One way or another, after twelve years of drifting since 1989, Bulgarian cinema reached the 21st century, hesitating and lacking a clear perspective. Five years later, the situation seems to be taking a turn toward a long expected revitalization. There are raised expectations for the thorough stabilization of the cinematographic process in Bulgaria, including film production, financing, and distribution; integration with the European market; technological modernization, training, and education. The ultimate objective is that Bulgaria’s cinema will eventually become part of the global audio-visual cultural network.

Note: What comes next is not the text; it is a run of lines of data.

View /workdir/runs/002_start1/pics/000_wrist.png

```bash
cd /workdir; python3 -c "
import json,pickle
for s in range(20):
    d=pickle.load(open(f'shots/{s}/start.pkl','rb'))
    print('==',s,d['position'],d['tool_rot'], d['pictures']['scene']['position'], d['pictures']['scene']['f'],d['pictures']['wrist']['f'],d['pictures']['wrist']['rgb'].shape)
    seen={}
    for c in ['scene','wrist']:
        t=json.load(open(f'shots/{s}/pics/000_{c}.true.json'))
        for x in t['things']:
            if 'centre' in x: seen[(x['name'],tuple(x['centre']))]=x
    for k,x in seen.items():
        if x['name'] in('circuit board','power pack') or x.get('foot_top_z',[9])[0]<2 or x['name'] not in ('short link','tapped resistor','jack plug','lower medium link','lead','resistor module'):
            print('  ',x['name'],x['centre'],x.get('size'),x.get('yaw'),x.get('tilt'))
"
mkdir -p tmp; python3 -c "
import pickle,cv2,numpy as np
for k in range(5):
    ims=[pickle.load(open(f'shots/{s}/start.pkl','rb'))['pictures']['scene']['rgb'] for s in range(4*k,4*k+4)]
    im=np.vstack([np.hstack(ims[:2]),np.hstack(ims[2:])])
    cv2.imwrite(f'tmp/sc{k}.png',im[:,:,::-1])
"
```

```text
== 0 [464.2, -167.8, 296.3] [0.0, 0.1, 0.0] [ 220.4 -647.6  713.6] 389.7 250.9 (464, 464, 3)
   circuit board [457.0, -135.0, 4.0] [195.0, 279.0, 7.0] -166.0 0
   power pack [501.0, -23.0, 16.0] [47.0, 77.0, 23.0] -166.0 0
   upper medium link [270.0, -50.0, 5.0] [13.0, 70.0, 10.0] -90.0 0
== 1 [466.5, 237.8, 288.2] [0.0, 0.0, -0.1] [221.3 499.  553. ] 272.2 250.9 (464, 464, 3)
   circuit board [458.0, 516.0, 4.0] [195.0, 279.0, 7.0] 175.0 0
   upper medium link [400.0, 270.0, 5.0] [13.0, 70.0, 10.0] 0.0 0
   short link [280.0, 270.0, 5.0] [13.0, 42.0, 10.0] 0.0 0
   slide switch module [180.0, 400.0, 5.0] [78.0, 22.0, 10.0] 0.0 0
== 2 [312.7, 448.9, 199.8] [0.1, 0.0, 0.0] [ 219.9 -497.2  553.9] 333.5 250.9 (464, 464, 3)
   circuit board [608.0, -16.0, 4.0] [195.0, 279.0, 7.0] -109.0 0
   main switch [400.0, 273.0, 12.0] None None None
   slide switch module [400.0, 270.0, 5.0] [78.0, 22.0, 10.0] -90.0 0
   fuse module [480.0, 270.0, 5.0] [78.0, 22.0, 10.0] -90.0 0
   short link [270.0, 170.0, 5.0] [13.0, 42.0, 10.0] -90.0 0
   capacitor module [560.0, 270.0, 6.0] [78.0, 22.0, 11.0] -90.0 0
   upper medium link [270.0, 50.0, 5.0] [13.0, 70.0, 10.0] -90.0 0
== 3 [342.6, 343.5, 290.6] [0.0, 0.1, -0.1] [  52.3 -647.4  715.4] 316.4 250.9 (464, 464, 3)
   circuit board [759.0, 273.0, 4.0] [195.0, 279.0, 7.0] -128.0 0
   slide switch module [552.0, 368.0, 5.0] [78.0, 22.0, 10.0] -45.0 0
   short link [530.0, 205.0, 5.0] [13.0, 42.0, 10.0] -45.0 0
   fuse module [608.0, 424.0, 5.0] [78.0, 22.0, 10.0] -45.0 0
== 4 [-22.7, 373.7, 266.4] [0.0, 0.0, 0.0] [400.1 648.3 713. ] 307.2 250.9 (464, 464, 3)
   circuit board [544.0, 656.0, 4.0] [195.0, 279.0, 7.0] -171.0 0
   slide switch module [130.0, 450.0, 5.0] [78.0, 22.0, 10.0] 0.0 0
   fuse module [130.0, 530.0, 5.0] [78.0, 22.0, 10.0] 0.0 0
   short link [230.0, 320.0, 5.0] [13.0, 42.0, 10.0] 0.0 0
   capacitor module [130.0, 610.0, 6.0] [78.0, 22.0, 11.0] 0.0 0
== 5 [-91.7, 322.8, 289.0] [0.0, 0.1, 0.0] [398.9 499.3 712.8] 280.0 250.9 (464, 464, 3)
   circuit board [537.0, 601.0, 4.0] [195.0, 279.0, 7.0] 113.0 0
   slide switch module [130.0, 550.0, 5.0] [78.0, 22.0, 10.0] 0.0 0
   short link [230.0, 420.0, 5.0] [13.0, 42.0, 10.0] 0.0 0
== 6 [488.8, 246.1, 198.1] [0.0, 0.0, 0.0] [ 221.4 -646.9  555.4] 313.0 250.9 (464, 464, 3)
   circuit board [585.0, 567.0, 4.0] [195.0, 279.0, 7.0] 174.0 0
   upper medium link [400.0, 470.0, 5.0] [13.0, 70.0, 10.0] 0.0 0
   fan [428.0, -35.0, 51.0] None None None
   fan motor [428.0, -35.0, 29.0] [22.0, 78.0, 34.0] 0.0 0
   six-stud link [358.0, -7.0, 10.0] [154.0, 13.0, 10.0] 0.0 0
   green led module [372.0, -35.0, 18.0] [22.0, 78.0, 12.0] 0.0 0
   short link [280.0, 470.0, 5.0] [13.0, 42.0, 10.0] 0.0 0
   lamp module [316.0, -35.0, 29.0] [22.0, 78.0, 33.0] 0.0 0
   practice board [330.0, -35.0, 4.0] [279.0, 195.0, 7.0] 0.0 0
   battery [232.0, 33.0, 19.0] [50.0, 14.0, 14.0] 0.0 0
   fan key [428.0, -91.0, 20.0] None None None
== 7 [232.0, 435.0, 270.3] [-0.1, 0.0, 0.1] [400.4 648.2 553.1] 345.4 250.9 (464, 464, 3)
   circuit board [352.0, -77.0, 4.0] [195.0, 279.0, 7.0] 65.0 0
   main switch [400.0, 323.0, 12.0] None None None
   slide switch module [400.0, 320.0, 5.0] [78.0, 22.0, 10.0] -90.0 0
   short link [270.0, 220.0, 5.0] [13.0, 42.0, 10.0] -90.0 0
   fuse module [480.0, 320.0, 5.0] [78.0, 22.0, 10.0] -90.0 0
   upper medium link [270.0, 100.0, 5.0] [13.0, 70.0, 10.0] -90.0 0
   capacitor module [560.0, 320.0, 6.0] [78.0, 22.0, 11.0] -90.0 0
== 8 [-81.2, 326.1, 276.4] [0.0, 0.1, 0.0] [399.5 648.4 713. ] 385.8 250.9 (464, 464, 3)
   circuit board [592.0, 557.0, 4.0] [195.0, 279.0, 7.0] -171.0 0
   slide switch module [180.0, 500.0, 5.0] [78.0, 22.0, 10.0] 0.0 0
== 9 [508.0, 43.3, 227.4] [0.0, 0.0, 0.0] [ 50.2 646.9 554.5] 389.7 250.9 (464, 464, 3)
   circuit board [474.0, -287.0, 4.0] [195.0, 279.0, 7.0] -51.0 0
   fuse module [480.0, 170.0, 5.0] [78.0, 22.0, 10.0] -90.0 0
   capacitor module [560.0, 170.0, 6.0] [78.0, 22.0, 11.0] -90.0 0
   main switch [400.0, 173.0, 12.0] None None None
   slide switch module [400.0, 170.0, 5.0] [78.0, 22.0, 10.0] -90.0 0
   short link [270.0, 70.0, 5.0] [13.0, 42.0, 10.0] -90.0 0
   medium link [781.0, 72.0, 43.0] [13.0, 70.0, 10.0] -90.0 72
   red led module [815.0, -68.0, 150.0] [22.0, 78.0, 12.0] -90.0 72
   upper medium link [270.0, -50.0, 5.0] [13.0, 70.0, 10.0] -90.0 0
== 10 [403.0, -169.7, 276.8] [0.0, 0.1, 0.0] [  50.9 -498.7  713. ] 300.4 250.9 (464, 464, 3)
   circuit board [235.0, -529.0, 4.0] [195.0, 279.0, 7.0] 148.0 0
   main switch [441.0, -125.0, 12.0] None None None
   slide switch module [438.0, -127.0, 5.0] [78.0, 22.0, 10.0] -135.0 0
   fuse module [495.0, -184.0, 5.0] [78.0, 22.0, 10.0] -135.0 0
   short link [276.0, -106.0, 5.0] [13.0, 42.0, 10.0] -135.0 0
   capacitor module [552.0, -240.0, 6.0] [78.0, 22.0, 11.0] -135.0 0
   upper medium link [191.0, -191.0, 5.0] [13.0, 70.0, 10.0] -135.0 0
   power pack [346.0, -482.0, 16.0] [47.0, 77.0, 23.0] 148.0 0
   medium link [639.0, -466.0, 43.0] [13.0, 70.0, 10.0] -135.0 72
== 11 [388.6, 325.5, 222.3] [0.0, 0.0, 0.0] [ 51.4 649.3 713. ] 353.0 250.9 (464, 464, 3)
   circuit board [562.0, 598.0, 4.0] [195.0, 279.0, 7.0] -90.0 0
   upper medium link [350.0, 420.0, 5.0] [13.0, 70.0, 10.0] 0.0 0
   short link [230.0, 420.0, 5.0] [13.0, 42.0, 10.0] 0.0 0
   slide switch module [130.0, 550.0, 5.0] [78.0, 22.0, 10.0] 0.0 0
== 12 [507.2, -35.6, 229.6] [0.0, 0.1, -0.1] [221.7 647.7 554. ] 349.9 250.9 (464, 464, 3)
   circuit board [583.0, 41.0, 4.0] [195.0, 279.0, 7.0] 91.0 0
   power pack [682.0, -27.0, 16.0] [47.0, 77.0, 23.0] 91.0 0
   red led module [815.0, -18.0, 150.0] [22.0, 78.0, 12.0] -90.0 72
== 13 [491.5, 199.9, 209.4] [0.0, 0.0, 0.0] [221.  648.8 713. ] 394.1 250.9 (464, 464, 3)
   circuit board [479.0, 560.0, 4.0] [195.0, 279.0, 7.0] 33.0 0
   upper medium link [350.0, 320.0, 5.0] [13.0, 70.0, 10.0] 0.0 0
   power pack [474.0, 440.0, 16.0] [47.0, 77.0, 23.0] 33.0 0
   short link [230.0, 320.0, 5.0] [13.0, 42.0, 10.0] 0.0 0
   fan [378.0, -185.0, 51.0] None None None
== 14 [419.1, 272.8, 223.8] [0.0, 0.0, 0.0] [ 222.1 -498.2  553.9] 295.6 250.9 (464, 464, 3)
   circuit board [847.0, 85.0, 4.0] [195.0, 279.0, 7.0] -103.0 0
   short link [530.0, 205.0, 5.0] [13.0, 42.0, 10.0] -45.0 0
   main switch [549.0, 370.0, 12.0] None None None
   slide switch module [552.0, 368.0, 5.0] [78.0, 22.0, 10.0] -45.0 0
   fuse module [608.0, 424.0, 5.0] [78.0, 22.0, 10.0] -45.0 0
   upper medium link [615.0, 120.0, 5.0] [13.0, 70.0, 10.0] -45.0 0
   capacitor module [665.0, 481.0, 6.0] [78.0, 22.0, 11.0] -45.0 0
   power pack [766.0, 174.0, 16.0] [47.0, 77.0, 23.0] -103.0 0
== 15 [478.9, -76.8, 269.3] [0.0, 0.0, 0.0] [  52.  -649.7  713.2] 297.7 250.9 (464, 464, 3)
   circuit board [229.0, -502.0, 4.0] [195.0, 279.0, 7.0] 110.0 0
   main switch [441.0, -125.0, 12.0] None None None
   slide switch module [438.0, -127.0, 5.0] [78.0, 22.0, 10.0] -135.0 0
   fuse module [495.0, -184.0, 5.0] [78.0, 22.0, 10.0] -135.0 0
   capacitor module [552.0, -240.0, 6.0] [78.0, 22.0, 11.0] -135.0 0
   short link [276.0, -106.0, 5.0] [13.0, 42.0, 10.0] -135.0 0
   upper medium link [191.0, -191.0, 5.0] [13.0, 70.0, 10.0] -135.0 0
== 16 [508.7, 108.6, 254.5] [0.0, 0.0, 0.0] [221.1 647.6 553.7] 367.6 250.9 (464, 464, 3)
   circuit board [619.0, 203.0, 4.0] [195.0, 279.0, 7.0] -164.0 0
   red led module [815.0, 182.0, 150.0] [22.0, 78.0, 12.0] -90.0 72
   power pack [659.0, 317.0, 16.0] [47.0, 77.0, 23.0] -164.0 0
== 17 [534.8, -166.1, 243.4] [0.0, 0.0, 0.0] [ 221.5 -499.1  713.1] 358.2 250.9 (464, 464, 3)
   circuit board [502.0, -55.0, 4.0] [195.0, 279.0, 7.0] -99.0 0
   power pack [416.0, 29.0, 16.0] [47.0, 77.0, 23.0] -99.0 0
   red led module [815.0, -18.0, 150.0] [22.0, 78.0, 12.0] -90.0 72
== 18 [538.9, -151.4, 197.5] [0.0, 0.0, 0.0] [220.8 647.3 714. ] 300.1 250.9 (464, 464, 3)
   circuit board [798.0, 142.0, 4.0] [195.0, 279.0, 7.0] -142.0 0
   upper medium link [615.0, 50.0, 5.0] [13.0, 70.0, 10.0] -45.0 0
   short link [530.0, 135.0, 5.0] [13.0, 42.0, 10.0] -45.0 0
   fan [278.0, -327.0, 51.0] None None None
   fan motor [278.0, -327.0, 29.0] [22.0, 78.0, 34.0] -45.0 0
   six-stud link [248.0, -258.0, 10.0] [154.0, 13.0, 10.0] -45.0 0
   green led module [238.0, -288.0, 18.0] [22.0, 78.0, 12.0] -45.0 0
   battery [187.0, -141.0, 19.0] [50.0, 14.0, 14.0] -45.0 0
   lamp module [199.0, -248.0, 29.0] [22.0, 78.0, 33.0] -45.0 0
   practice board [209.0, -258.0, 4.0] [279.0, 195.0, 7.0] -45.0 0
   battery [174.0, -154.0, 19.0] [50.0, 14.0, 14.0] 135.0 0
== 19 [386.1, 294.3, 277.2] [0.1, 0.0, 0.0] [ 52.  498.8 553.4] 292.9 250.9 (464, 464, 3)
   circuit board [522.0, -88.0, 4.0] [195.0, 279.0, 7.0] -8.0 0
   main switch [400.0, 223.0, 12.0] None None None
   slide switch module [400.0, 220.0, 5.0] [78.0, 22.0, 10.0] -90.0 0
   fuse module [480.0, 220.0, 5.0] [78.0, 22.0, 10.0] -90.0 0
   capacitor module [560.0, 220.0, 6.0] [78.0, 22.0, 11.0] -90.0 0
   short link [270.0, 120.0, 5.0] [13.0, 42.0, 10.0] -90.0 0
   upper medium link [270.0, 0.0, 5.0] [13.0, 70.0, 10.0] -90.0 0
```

For the time being, however, аll we have is the hope for revival. Bulgarian filmmakers and critics still frequently remember the sorrowful statement that Bernardo Bertolucci made about Italian cinema when he described it as a cinema that “has a great future in the past.” Are we going to let these words be proven true again, or shall we make a rational effort to overcome their painful irony?